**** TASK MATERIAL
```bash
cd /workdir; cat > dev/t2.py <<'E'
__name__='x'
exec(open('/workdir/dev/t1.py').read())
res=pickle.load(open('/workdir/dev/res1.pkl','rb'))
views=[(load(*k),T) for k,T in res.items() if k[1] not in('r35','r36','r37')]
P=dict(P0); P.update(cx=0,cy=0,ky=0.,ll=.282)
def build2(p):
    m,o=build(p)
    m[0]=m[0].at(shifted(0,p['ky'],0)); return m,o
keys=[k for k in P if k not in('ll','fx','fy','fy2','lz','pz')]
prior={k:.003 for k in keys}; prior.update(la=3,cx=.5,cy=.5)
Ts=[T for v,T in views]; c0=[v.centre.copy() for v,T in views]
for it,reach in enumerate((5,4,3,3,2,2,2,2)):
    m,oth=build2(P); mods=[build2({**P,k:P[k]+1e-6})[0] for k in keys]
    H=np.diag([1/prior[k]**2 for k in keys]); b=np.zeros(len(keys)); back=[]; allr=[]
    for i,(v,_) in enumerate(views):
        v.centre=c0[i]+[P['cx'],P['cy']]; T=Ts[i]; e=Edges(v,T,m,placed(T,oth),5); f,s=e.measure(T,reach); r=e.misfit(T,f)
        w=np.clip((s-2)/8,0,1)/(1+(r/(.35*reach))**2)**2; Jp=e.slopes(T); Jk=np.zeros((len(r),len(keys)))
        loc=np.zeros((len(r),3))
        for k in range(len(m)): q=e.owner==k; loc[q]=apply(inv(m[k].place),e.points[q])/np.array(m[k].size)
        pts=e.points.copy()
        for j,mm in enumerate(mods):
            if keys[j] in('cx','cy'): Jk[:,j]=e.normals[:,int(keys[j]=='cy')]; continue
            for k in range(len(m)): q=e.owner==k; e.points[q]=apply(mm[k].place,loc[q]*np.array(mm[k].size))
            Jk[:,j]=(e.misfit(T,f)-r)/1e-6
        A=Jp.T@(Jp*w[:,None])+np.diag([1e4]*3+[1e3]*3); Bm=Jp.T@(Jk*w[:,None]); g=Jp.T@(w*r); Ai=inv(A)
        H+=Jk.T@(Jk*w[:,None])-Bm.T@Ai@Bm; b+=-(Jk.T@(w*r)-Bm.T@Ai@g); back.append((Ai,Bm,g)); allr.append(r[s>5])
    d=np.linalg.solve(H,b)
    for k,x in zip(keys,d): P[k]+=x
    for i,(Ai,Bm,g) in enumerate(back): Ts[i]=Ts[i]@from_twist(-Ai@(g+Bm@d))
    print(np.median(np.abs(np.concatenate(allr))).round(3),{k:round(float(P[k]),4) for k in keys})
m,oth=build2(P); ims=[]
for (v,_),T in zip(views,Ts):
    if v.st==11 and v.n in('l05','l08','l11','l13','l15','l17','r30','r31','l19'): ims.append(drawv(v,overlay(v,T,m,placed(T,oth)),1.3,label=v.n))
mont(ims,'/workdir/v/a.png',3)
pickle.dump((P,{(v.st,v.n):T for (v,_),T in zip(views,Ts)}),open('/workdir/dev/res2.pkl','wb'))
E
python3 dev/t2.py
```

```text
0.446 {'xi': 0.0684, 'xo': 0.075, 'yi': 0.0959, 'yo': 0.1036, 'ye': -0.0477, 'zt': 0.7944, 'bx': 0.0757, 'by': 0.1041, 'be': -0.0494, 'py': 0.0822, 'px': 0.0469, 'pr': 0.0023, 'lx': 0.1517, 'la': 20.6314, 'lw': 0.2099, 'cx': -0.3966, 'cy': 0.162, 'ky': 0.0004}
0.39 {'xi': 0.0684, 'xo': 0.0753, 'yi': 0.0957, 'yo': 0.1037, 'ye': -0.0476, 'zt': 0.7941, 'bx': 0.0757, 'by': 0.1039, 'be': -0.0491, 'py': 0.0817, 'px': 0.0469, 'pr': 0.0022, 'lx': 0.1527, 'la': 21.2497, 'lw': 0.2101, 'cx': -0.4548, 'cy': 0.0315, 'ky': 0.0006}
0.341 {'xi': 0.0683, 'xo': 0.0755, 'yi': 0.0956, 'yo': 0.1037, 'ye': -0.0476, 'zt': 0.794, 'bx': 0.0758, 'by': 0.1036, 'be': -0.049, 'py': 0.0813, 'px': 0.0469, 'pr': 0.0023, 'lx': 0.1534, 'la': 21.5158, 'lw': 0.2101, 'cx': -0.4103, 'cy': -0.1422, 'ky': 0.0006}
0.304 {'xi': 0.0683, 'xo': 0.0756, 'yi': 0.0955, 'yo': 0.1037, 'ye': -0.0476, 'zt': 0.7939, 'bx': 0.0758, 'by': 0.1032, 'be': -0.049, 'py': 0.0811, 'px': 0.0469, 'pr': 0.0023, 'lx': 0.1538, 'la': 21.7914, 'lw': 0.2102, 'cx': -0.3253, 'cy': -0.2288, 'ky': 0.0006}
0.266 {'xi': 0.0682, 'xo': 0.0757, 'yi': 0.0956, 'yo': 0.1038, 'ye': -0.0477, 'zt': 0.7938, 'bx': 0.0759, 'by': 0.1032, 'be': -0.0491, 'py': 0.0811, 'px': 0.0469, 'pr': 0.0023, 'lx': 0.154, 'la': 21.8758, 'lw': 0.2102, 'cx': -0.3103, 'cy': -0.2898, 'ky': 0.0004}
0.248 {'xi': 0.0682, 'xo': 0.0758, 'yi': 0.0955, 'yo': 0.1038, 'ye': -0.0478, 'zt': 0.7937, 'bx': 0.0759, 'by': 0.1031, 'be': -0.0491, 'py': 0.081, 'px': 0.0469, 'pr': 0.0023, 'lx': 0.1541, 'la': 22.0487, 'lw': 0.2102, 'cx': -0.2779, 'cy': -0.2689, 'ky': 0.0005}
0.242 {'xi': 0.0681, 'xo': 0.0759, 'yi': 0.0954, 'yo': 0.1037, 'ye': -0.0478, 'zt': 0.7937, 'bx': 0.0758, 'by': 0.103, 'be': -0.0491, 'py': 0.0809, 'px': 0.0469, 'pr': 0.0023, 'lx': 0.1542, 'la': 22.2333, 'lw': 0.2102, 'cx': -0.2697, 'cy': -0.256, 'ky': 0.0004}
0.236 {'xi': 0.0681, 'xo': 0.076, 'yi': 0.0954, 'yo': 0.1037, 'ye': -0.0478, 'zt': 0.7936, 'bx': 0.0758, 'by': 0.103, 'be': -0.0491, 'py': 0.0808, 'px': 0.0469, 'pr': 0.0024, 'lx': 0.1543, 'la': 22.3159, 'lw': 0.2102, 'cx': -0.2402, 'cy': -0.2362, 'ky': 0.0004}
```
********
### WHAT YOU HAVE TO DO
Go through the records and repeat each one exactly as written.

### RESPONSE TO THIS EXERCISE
```bash
cd /workdir; cat > dev/t2.py <<'E'
__name__='x'
exec(open('/workdir/dev/t1.py').read())
res=pickle.load(open('/workdir/dev/res1.pkl','rb'))
views=[(load(*k),T) for k,T in res.items() if k[1] not in('r35','r36','r37')]
P=dict(P0); P.update(cx=0,cy=0,ky=0.,ll=.282)
def build2(p):
    m,o=build(p)
    m[0]=m[0].at(shifted(0,p['ky'],0)); return m,o
keys=[k for k in P if k not in('ll','fx','fy','fy2','lz','pz')]
prior={k:.003 for k in keys}; prior.update(la=3,cx=.5,cy=.5)
Ts=[T for v,T in views]; c0=[v.centre.copy() for v,T in views]
for it,reach in enumerate((5,4,3,3,2,2,2,2)):
    m,oth=build2(P); mods=[build2({**P,k:P[k]+1e-6})[0] for k in keys]
    H=np.diag([1/prior[k]**2 for k in keys]); b=np.zeros(len(keys)); back=[]; allr=[]
    for i,(v,_) in enumerate(views):
        v.centre=c0[i]+[P['cx'],P['cy']]; T=Ts[i]; e=Edges(v,T,m,placed(T,oth),5); f,s=e.measure(T,reach); r=e.misfit(T,f)
        w=np.clip((s-2)/8,0,1)/(1+(r/(.35*reach))**2)**2; Jp=e.slopes(T); Jk=np.zeros((len(r),len(keys)))
        loc=np.zeros((len(r),3))
        for k in range(len(m)): q=e.owner==k; loc[q]=apply(inv(m[k].place),e.points[q])/np.array(m[k].size)
        pts=e.points.copy()
        for j,mm in enumerate(mods):
            if keys[j] in('cx','cy'): Jk[:,j]=e.normals[:,int(keys[j]=='cy')]; continue
            for k in range(len(m)): q=e.owner==k; e.points[q]=apply(mm[k].place,loc[q]*np.array(mm[k].size))
            Jk[:,j]=(e.misfit(T,f)-r)/1e-6
        A=Jp.T@(Jp*w[:,None])+np.diag([1e4]*3+[1e3]*3); Bm=Jp.T@(Jk*w[:,None]); g=Jp.T@(w*r); Ai=inv(A)
        H+=Jk.T@(Jk*w[:,None])-Bm.T@Ai@Bm; b+=-(Jk.T@(w*r)-Bm.T@Ai@g); back.append((Ai,Bm,g)); allr.append(r[s>5])
    d=np.linalg.solve(H,b)
    for k,x in zip(keys,d): P[k]+=x
    for i,(Ai,Bm,g) in enumerate(back): Ts[i]=Ts[i]@from_twist(-Ai@(g+Bm@d))
    print(np.median(np.abs(np.concatenate(allr))).round(3),{k:round(float(P[k]),4) for k in keys})
m,oth=build2(P); ims=[]
for (v,_),T in zip(views,Ts):
    if v.st==11 and v.n in('l05','l08','l11','l13','l15','l17','r30','r31','l19'): ims.append(drawv(v,overlay(v,T,m,placed(T,oth)),1.3,label=v.n))
mont(ims,'/workdir/v/a.png',3)
pickle.dump((P,{(v.st,v.n):T for (v,_),T in zip(views,Ts)}),open('/workdir/dev/res2.pkl','wb'))
E
python3 dev/t2.py
```

```text
0.446 {'xi': 0.0684, 'xo': 0.075, 'yi': 0.0959, 'yo': 0.1036, 'ye': -0.0477, 'zt': 0.7944, 'bx': 0.0757, 'by': 0.1041, 'be': -0.0494, 'py': 0.0822, 'px': 0.0469, 'pr': 0.0023, 'lx': 0.1517, 'la': 20.6314, 'lw': 0.2099, 'cx': -0.3966, 'cy': 0.162, 'ky': 0.0004}
0.39 {'xi': 0.0684, 'xo': 0.0753, 'yi': 0.0957, 'yo': 0.1037, 'ye': -0.0476, 'zt': 0.7941, 'bx': 0.0757, 'by': 0.1039, 'be': -0.0491, 'py': 0.0817, 'px': 0.0469, 'pr': 0.0022, 'lx': 0.1527, 'la': 21.2497, 'lw': 0.2101, 'cx': -0.4548, 'cy': 0.0315, 'ky': 0.0006}
0.341 {'xi': 0.0683, 'xo': 0.0755, 'yi': 0.0956, 'yo': 0.1037, 'ye': -0.0476, 'zt': 0.794, 'bx': 0.0758, 'by': 0.1036, 'be': -0.049, 'py': 0.0813, 'px': 0.0469, 'pr': 0.0023, 'lx': 0.1534, 'la': 21.5158, 'lw': 0.2101, 'cx': -0.4103, 'cy': -0.1422, 'ky': 0.0006}
0.304 {'xi': 0.0683, 'xo': 0.0756, 'yi': 0.0955, 'yo': 0.1037, 'ye': -0.0476, 'zt': 0.7939, 'bx': 0.0758, 'by': 0.1032, 'be': -0.049, 'py': 0.0811, 'px': 0.0469, 'pr': 0.0023, 'lx': 0.1538, 'la': 21.7914, 'lw': 0.2102, 'cx': -0.3253, 'cy': -0.2288, 'ky': 0.0006}
0.266 {'xi': 0.0682, 'xo': 0.0757, 'yi': 0.0956, 'yo': 0.1038, 'ye': -0.0477, 'zt': 0.7938, 'bx': 0.0759, 'by': 0.1032, 'be': -0.0491, 'py': 0.0811, 'px': 0.0469, 'pr': 0.0023, 'lx': 0.154, 'la': 21.8758, 'lw': 0.2102, 'cx': -0.3103, 'cy': -0.2898, 'ky': 0.0004}
0.248 {'xi': 0.0682, 'xo': 0.0758, 'yi': 0.0955, 'yo': 0.1038, 'ye': -0.0478, 'zt': 0.7937, 'bx': 0.0759, 'by': 0.1031, 'be': -0.0491, 'py': 0.081, 'px': 0.0469, 'pr': 0.0023, 'lx': 0.1541, 'la': 22.0487, 'lw': 0.2102, 'cx': -0.2779, 'cy': -0.2689, 'ky': 0.0005}
0.242 {'xi': 0.0681, 'xo': 0.0759, 'yi': 0.0954, 'yo': 0.1037, 'ye': -0.0478, 'zt': 0.7937, 'bx': 0.0758, 'by': 0.103, 'be': -0.0491, 'py': 0.0809, 'px': 0.0469, 'pr': 0.0023, 'lx': 0.1542, 'la': 22.2333, 'lw': 0.2102, 'cx': -0.2697, 'cy': -0.256, 'ky': 0.0004}
0.236 {'xi': 0.0681, 'xo': 0.076, 'yi': 0.0954, 'yo': 0.1037, 'ye': -0.0478, 'zt': 0.7936, 'bx': 0.0758, 'by': 0.103, 'be': -0.0491, 'py': 0.0808, 'px': 0.0469, 'pr': 0.0024, 'lx': 0.1543, 'la': 22.3159, 'lw': 0.2102, 'cx': -0.2402, 'cy': -0.2362, 'ky': 0.0004}
```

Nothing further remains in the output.